3. Inertia Matrix and Nonholonomic Constraints

The kinematics and dynamics of Gyrover are different from those of unicycles, such as in (Aicardi, M.; Casalino, G.; Balestrino, A. & Bicchi, A. (1994)). The difference lies in the assumption that the unicycle always remains vertical. On the contrary, Gyrover can be considered as a rolling disk which is not constrained to the vertical position and is connected to a high speed spinning flywheel. This model can serve well as a simplification for the study of a model of Gyrover.

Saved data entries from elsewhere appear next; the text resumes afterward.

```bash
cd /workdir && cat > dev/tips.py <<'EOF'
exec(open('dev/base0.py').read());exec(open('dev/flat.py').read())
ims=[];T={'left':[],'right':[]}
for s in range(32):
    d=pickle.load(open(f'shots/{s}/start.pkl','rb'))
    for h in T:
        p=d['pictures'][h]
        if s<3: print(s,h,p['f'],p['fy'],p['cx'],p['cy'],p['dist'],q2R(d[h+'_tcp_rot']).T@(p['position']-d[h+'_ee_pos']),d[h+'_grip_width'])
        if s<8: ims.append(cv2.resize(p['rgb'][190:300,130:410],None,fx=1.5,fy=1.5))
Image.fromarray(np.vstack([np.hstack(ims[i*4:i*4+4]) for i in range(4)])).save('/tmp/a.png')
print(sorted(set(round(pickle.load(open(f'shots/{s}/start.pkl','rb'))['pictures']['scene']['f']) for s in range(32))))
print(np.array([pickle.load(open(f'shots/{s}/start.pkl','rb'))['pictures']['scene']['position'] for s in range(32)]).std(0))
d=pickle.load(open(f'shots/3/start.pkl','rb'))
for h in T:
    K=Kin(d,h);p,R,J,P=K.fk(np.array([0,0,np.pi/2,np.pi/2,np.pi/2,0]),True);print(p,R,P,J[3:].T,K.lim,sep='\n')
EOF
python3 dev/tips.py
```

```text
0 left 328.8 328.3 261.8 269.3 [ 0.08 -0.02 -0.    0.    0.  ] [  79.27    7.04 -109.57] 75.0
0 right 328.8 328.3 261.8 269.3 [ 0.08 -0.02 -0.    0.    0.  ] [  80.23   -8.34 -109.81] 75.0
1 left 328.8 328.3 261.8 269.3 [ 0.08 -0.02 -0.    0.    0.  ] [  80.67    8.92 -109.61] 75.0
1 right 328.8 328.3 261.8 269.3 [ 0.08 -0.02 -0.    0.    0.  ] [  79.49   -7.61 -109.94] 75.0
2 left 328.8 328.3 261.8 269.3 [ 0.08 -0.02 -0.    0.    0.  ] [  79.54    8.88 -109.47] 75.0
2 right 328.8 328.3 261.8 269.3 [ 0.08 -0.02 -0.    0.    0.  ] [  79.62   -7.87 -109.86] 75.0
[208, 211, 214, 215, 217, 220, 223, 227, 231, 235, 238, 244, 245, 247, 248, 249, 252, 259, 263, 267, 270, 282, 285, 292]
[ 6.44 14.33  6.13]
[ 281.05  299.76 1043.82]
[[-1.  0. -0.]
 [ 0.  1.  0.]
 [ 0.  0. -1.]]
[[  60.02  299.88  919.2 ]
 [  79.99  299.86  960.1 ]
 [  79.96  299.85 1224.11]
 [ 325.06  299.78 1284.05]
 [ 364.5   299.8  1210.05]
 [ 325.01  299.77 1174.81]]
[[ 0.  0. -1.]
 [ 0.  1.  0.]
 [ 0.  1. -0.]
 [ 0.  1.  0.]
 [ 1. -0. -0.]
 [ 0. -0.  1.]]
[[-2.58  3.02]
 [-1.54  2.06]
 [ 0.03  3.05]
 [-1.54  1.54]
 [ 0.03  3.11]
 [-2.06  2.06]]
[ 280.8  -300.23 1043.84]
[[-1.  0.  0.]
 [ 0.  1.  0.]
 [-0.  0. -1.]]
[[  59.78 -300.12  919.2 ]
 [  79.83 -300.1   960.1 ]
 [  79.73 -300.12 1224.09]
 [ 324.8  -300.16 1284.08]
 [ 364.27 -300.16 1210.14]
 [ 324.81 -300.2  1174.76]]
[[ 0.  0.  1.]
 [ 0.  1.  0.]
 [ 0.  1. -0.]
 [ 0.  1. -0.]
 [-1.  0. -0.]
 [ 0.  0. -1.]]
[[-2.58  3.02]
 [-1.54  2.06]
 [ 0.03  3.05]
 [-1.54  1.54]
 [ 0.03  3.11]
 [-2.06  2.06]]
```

Consider a disk rolling without slipping on a horizontal plane as shown in Figure 3. Let Σ_oX, Y, Z and Σ_cx,y,z be the inertial frame whose x−y plane is anchored to the flat surface and the body coordinate frame whose origin is located at a center of the rolling disk, respectively. Let (X, Y, Z) be the Cartesian coordinates of the center of mass (c) with respect to the inertial frame Σ _o . Let A denotes the point of the contact on the disk. The configuration of the disk can be described by six generalized coordinates (X, Y, Z, α, β, γ), where α is the steering (precession) angle measured from X-axis to the contact line, β ∈ (0, π) is the lean (nutation) angle measured from Z-axis to the z, and γ is the rolling angle. R is the radius of Gyrover. m, I_x, I_y, I_z represent the total mass and the moment of inertia of Gyrover.

Fig. 3

System parameters of Gyrover's simplified model

In the derivation of the model, we assume that the wheel rolls on the ground without slipping. Based on the previous derivation in (Xu, Y.; Brown, H.B. & Au, K. W. (1999)) and letting S_x:= sin(x), C_x :=cos(x), the dynamic model is as follows.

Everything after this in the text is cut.